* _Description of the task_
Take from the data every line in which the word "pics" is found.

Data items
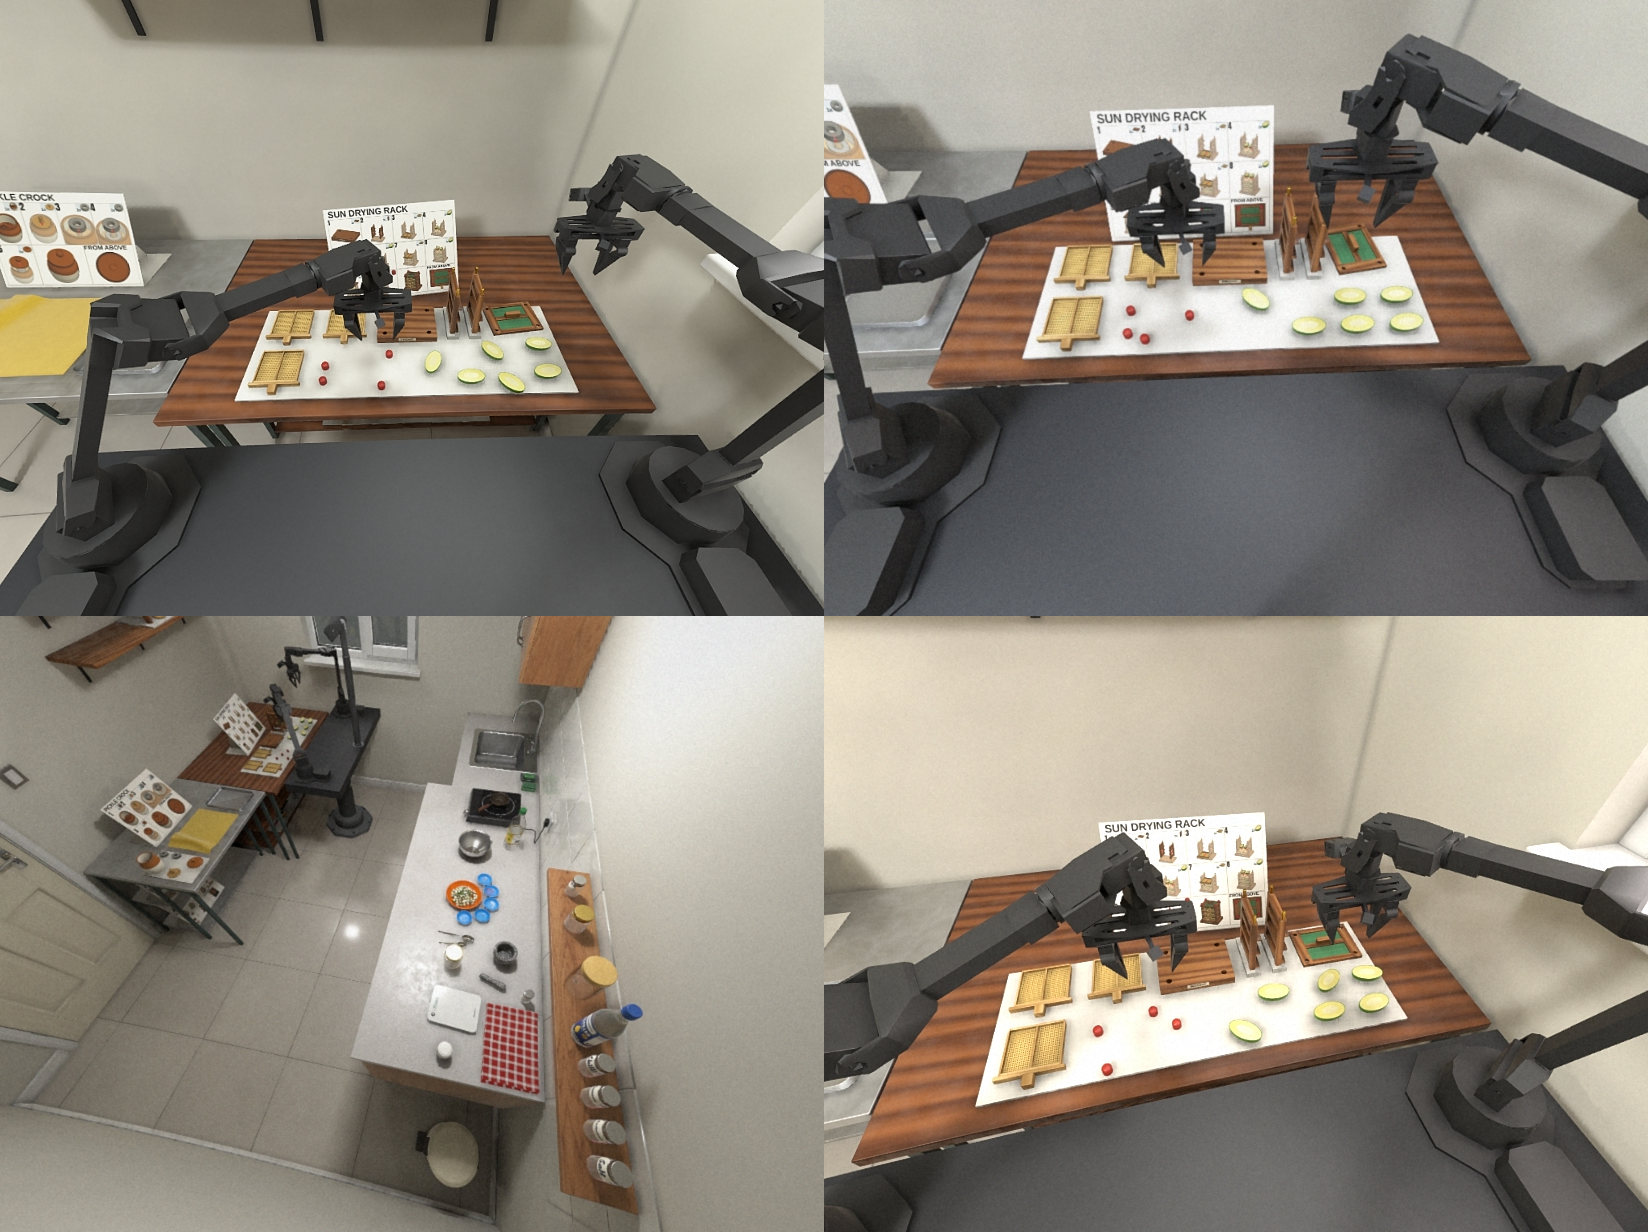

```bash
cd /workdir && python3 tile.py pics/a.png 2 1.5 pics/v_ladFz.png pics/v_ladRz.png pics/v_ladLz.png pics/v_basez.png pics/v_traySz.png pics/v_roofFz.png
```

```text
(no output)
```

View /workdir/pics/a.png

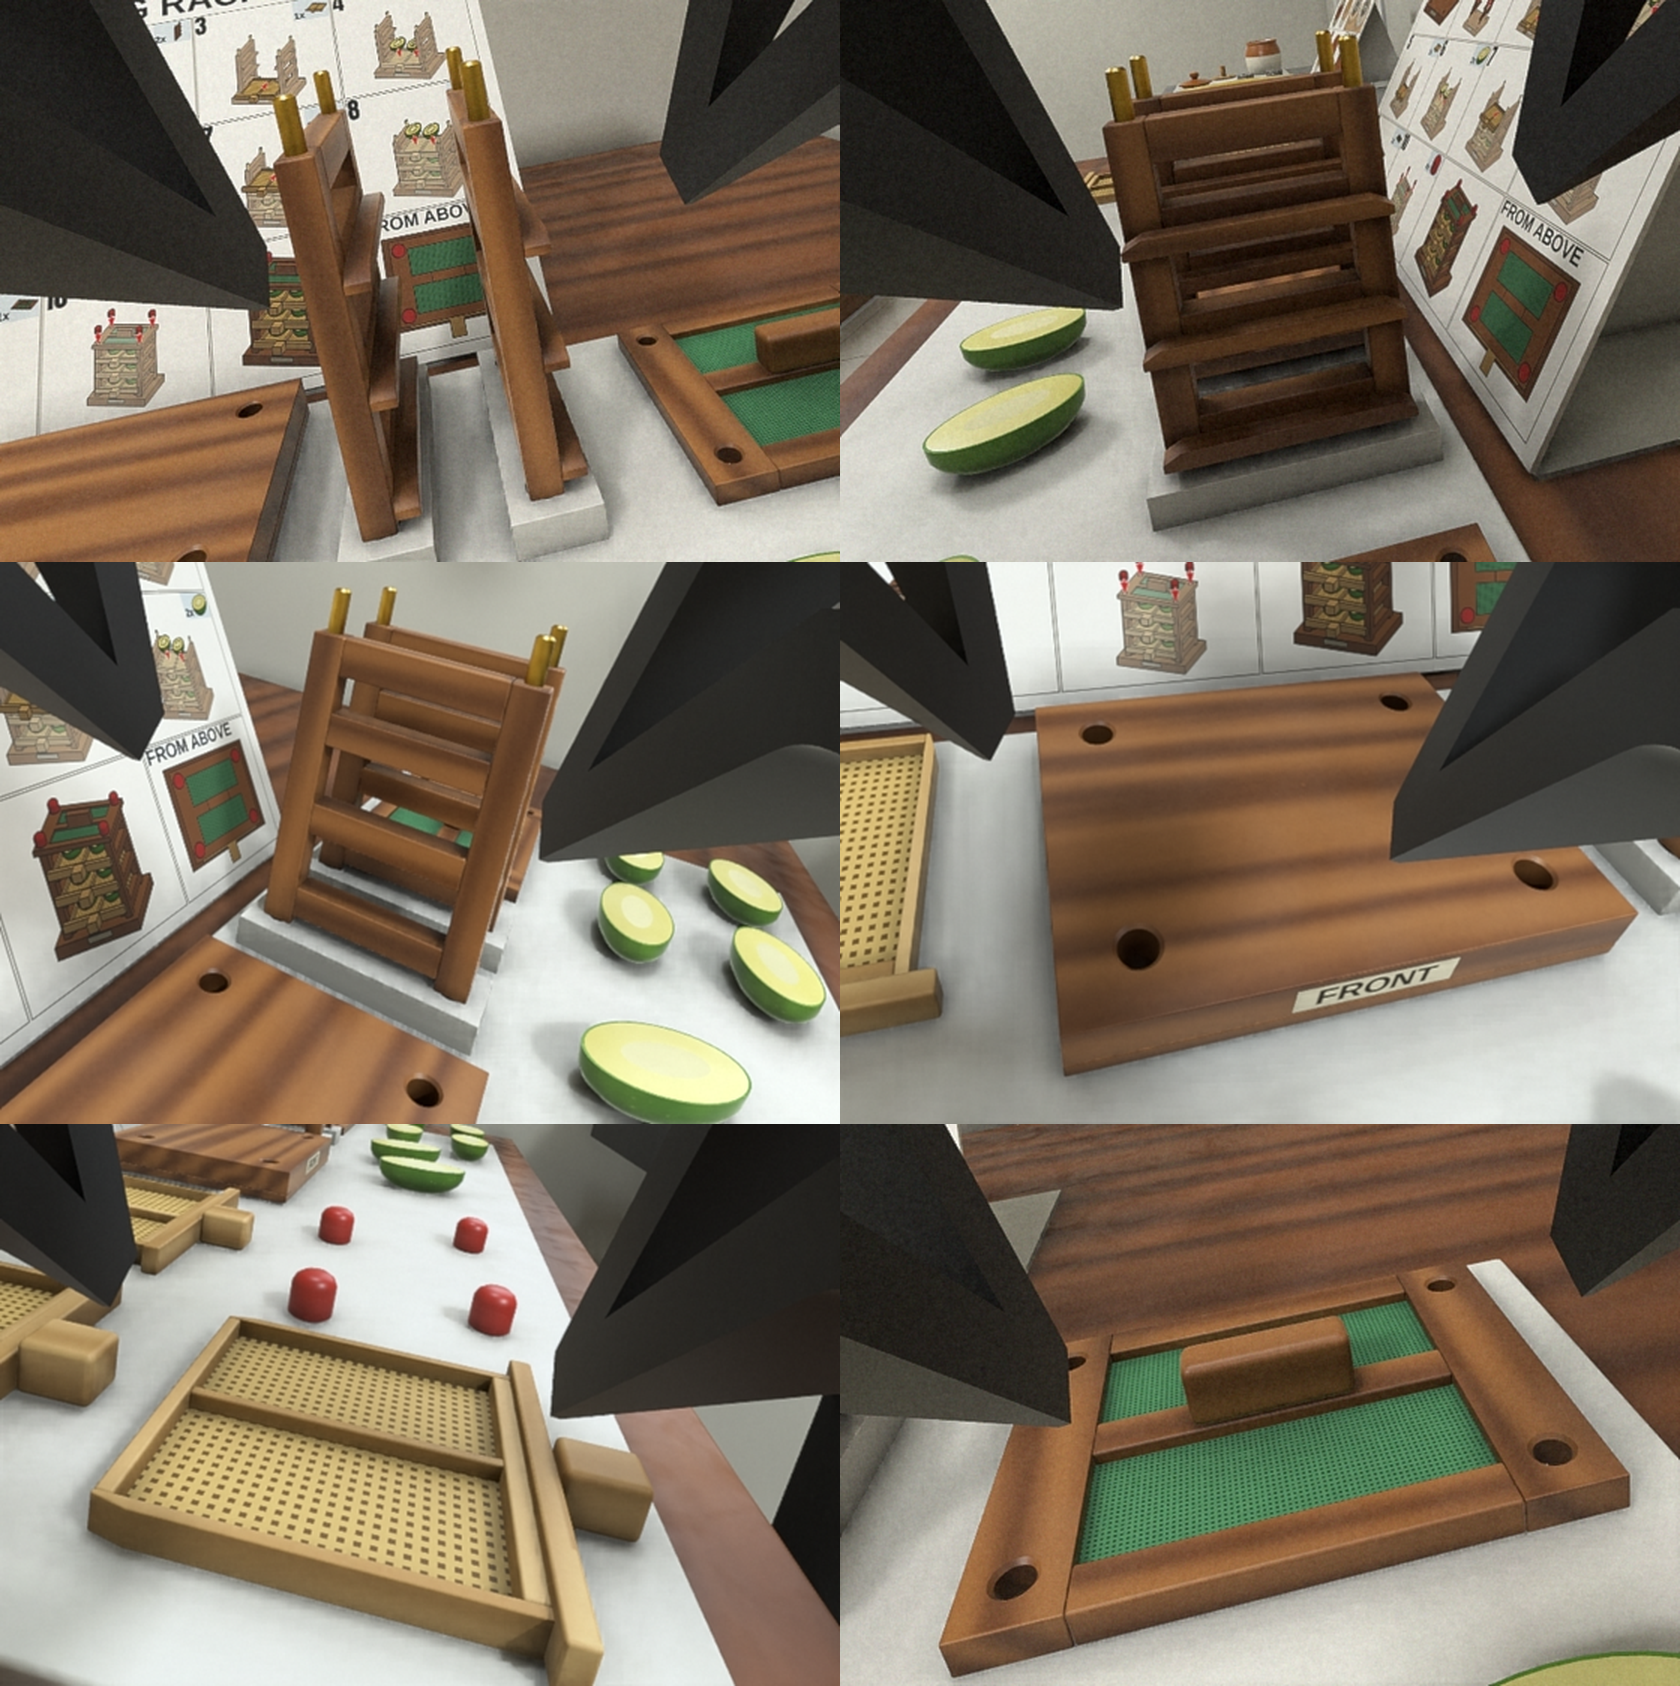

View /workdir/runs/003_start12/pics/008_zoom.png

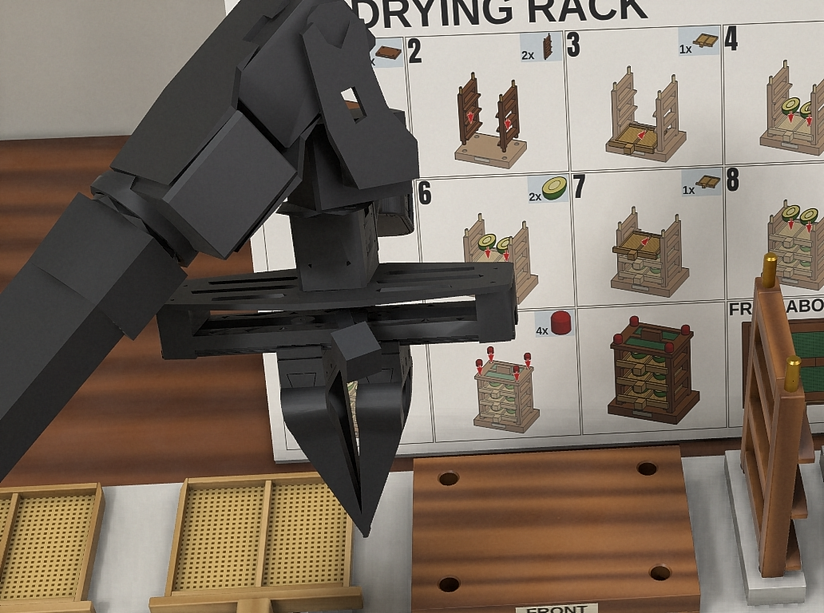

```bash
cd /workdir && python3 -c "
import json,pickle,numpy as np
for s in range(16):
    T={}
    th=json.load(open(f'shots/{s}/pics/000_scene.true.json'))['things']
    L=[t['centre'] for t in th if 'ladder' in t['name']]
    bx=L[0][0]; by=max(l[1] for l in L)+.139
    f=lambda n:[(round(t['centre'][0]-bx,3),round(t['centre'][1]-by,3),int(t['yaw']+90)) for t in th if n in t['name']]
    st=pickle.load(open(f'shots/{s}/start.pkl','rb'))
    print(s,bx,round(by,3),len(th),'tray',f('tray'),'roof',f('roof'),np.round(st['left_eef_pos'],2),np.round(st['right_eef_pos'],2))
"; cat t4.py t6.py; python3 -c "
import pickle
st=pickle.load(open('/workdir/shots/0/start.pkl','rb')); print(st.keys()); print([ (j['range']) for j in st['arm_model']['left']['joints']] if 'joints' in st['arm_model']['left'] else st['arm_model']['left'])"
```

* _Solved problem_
cd /workdir && python3 tile.py pics/a.png 2 1.5 pics/v_ladFz.png pics/v_ladRz.png pics/v_ladLz.png pics/v_basez.png pics/v_traySz.png pics/v_roofFz.png
View /workdir/pics/a.png
View /workdir/runs/003_start12/pics/008_zoom.png
    th=json.load(open(f'shots/{s}/pics/000_scene.true.json'))['things']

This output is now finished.